12 Marzo 2010 - Economia
OGGI LO STOP
Sciopero generale ma non troppo In piazza solo Cgil

Sciopero generale di quattro ore. Di venerdì. Non impensierisce più nessuno. Lo fa ormai solo la Cgil. Quasi un rituale. Cisl, Uil e Ugl non seguono più la Confederazione rossa di corso d’Italia nelle sue azioni di protesta. Spallate che non portano a costruire un percorso a favore dei lavoratori. Sono manifestazioni contro, non per qualche cosa. Lo sciopero,comunque, i suoi disagi li crea. Soprattutto per la mobilità dei cittadini. Lo stop di 4 ore colpisce maggiormente i trasporti pubblici, con modalità diverse città per città. La Cgil di Guglielmo Epifani, che a maggio andrà a congresso, ha necessità di visibilità, di far sapere che c’è sul territorio, nelle fabbriche e negli uffici pubblici. I temi scelti per le manifestazioni di oggi riguardano tre temi generali: il lavoro, il fisco e la cittadinanza. In alcune città, come Roma, i lavoratori s’incontreranno con gli studenti (da piazzale Flaminio a piazza Mazzini) la cui idea della scuola “è alternativa a quella di un governo che taglia invece di portare la spesa per l’istruzione al 7 per cento del prodotto interno lordo”. Le ripercussioni maggiori si avranno per gli utenti di bus, metro, tram, ferrovie, aerei. Dovrebbero incrociare le braccia piloti, assistenti di volo, personale di terra di tutte le compagnie, ferrovieri, autoferrotranviari. Quanti aderiranno alla protesta? I conti, quando si tratta di sindacati, non sono mai facili. La Cgil sceglie ancora come unica arma il conflitto sociale. La differenza con le altre Confederazioni sta nel metodo di portare avanti le istanze dei lavoratori.
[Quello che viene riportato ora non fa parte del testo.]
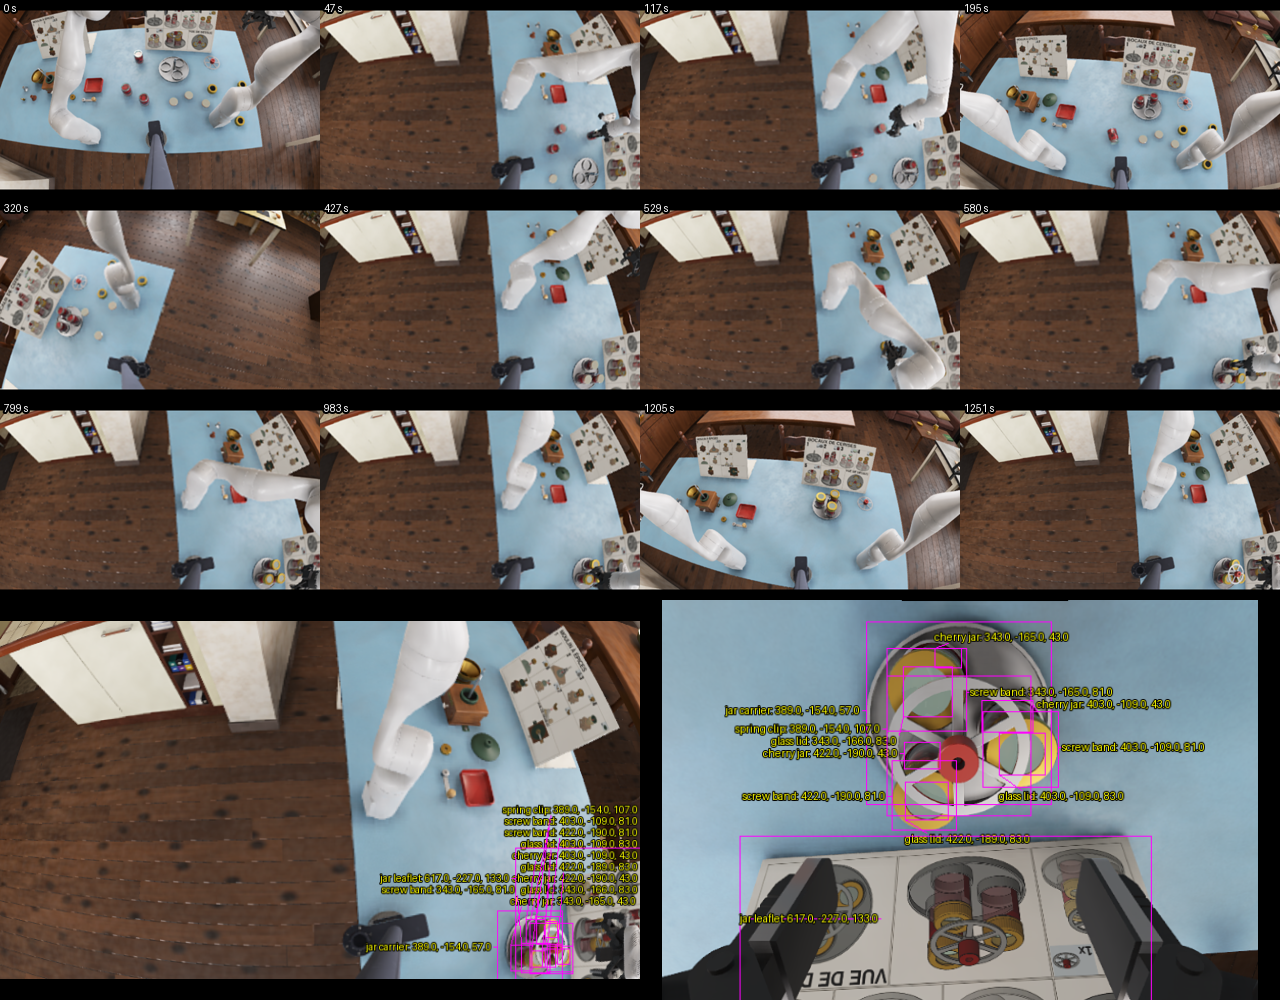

Cisl, Uil, Ugl vogliono trattare, negoziare, discutere. Sono, infatti, aperti con il governo ben 150 tavoli sulle aziende in crisi. Sul fisco, come hanno chiesto per primi la Cisl e la Uil, il governo si appresta ad aprire un confronto subito dopo le elezioni Regionali. I redditi da lavoro e i pensionati sono gravati di eccessive tasse. Per Epifani ci sono poi altre due ragioni per scioperare. La prima riguarda l’eventuale introduzione dell’arbitrato in tema di controversie di lavoro. Per la sinistra si tratta di un attentato all’art. 18 dello Statuto dei lavoratori, peggiore di quello del 2002. Non è così risponde il Ministro Sacconi: si tratta di un’ulteriore garanzia per i lavoratori di fronte alle lungaggini e complessità dell’iter giudiziario. La Cgil chiede, infine, politiche di accoglienza e di lotta alle nuove schiavitù con la sospensione della legge Bossi-Fini e l’abolizione del reato di clandestinità.